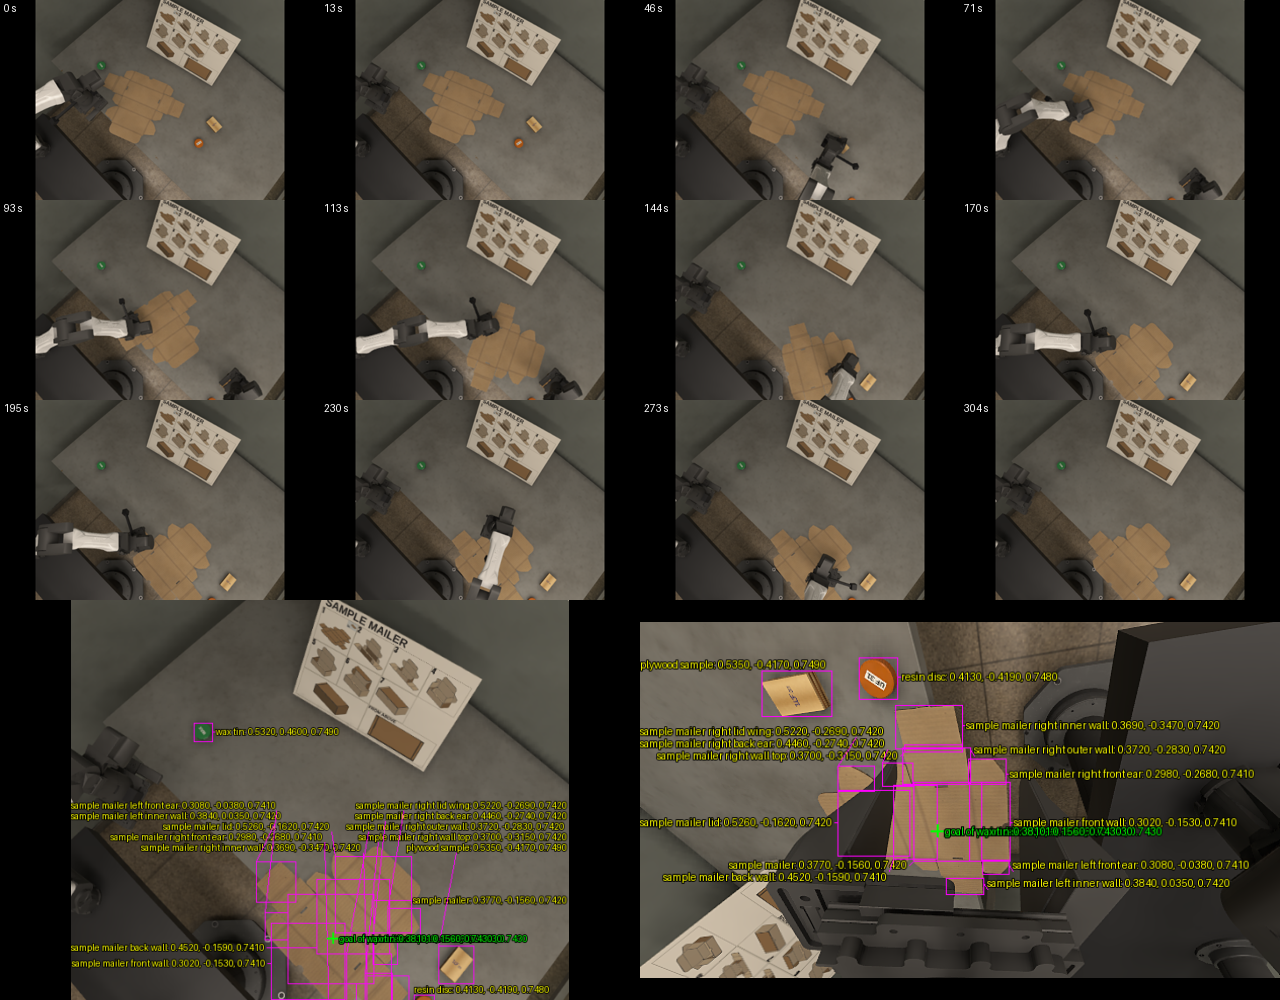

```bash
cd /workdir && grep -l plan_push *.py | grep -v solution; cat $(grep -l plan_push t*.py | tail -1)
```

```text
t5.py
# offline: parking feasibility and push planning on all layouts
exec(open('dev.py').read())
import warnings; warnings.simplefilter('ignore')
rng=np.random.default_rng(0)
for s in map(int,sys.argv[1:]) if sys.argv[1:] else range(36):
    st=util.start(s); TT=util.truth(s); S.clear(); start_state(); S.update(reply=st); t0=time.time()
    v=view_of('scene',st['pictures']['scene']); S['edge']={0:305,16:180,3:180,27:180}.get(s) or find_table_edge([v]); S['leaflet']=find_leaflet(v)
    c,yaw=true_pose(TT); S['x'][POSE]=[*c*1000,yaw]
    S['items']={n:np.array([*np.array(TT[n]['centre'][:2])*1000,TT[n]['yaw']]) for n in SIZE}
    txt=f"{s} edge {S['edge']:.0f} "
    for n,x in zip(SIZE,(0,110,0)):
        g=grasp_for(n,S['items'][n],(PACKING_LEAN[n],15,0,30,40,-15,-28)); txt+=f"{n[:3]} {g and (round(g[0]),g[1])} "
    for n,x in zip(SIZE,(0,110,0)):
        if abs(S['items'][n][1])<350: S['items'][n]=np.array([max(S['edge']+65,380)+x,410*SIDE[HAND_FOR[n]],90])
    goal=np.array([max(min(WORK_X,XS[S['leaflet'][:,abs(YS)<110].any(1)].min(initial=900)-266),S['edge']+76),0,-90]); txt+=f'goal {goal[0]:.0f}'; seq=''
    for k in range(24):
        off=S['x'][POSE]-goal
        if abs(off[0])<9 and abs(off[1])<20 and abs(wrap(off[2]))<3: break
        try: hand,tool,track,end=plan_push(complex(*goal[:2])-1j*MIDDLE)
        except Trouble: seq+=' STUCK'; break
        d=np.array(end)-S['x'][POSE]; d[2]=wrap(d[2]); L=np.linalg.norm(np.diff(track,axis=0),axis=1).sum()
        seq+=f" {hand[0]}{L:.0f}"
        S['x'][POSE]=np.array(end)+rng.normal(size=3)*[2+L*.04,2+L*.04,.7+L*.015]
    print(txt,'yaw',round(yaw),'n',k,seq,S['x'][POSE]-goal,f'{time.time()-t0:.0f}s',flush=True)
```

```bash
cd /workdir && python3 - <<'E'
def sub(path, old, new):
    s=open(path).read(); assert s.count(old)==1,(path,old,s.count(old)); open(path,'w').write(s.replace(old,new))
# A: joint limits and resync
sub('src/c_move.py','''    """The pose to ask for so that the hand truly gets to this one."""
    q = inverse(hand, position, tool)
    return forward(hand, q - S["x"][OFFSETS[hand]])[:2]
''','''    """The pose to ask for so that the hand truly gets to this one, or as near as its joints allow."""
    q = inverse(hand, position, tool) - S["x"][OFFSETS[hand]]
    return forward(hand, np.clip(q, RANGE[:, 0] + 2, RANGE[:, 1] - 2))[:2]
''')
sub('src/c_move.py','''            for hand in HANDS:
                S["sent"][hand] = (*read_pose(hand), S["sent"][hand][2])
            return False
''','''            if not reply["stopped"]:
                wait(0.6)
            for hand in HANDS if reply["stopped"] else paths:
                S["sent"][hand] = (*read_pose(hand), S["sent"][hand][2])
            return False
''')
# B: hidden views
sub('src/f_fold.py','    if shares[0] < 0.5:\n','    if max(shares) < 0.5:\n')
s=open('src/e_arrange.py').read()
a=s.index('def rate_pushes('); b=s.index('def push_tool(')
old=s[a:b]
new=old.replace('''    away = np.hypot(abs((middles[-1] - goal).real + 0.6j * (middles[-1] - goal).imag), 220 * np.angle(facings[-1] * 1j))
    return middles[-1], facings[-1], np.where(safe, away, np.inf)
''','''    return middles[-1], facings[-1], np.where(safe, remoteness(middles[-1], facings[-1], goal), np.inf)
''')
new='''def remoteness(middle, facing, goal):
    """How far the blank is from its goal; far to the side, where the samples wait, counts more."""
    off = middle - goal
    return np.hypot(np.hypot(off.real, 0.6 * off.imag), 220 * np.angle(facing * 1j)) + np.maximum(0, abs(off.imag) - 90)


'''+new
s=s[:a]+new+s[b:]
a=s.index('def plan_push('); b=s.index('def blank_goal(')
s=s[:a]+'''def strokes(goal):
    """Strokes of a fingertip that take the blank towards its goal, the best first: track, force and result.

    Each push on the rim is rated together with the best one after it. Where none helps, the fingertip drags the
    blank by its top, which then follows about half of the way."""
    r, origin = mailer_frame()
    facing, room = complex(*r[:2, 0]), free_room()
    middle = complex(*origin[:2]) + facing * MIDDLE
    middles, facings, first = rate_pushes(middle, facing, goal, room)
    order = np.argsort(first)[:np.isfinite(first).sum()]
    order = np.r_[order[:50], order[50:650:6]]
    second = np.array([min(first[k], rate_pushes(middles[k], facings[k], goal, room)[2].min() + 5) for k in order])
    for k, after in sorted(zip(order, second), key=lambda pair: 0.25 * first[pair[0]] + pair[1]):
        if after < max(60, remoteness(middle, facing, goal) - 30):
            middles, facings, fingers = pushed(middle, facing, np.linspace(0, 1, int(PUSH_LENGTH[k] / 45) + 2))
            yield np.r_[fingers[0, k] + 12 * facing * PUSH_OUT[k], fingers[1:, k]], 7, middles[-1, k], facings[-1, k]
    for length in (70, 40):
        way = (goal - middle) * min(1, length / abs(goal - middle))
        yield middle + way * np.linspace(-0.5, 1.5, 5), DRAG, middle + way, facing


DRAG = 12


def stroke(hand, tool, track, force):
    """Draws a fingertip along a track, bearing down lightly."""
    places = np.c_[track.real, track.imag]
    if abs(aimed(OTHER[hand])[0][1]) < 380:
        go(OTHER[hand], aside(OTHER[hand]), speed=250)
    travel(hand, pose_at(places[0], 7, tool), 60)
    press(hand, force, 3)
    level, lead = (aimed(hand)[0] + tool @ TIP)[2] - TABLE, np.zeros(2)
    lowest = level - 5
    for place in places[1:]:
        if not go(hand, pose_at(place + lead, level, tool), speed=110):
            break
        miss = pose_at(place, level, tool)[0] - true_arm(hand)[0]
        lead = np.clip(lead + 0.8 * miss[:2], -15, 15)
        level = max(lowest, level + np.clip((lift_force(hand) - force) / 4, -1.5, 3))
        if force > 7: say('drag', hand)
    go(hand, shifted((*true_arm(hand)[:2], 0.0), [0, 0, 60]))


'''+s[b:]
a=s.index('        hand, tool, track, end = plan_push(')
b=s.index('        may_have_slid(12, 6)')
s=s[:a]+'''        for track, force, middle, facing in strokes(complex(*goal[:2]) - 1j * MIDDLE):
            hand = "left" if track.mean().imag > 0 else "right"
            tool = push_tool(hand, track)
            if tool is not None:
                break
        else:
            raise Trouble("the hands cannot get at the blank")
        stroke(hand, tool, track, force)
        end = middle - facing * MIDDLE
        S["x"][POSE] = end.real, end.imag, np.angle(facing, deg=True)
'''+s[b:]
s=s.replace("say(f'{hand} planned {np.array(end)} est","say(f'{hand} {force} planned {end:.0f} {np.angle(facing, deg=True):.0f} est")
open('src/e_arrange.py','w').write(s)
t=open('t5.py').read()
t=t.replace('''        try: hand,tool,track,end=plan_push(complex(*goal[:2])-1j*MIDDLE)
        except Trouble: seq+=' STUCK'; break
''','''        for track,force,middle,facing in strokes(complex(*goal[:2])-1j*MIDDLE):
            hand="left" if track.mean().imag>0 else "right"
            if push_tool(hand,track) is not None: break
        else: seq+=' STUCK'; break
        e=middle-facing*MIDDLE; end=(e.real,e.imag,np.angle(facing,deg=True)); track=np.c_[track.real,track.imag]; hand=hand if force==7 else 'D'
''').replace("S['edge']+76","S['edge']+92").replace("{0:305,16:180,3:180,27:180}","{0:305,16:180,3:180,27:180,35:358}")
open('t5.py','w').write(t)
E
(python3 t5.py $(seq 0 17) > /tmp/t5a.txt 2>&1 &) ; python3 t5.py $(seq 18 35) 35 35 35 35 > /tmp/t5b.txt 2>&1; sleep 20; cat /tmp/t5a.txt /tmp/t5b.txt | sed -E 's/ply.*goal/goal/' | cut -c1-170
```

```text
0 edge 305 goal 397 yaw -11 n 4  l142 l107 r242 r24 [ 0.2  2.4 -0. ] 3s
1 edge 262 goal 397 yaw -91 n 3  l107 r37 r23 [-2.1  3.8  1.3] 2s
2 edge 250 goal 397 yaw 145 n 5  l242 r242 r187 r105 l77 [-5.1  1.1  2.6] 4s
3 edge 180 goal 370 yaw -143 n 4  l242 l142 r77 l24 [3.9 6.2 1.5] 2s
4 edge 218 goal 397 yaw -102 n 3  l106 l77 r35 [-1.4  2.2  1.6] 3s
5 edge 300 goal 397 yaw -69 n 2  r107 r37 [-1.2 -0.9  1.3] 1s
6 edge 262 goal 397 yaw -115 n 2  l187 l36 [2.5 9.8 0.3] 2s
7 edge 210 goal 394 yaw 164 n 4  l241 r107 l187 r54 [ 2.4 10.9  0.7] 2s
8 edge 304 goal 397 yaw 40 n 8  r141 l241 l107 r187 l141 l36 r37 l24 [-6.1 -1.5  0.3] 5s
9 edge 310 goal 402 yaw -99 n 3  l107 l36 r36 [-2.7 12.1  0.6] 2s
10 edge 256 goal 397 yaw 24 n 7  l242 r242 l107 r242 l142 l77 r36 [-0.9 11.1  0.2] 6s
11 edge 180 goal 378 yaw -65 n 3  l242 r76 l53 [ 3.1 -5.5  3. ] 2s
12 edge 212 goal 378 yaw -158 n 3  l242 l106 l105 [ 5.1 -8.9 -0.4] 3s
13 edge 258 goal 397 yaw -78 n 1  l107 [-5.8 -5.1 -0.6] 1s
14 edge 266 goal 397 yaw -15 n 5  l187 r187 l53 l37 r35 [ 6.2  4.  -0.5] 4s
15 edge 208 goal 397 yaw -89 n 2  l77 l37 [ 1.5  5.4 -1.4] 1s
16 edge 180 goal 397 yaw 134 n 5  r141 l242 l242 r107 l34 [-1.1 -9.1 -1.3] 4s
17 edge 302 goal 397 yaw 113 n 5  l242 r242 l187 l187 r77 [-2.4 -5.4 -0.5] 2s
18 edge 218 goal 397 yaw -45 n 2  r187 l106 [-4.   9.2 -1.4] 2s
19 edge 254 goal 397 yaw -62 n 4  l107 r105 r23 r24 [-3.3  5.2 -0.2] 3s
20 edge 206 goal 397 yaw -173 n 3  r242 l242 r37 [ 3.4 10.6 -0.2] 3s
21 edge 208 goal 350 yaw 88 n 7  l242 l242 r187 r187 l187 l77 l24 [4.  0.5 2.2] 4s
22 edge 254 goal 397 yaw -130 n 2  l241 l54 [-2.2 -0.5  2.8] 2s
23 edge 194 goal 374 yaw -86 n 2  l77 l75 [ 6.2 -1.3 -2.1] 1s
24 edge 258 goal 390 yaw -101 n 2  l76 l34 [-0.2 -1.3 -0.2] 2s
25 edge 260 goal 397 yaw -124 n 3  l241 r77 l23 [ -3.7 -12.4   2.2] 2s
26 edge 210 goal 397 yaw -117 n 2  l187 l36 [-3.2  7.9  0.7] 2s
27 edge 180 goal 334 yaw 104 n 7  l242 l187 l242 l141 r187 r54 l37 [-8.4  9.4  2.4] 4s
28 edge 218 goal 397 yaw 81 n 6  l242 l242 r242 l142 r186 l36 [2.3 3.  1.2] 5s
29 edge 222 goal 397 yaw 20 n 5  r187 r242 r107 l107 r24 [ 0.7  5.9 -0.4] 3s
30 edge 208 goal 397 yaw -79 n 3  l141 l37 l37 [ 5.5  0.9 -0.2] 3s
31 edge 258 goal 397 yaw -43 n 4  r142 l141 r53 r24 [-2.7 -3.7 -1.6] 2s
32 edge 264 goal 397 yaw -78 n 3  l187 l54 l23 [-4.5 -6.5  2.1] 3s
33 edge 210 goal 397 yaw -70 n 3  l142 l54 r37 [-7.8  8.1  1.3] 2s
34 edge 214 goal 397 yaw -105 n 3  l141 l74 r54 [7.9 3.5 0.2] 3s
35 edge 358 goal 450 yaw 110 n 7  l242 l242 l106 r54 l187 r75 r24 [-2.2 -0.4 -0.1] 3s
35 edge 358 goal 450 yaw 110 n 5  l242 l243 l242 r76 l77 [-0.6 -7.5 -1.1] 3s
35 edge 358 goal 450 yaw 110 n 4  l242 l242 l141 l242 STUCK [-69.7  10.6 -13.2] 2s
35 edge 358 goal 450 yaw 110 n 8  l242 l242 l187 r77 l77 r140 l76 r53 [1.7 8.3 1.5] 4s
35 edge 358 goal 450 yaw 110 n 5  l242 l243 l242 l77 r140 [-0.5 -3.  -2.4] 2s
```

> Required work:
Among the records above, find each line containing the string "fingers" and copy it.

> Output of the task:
            middles, facings, fingers = pushed(middle, facing, np.linspace(0, 1, int(PUSH_LENGTH[k] / 45) + 2))
            yield np.r_[fingers[0, k] + 12 * facing * PUSH_OUT[k], fingers[1:, k]], 7, middles[-1, k], facings[-1, k]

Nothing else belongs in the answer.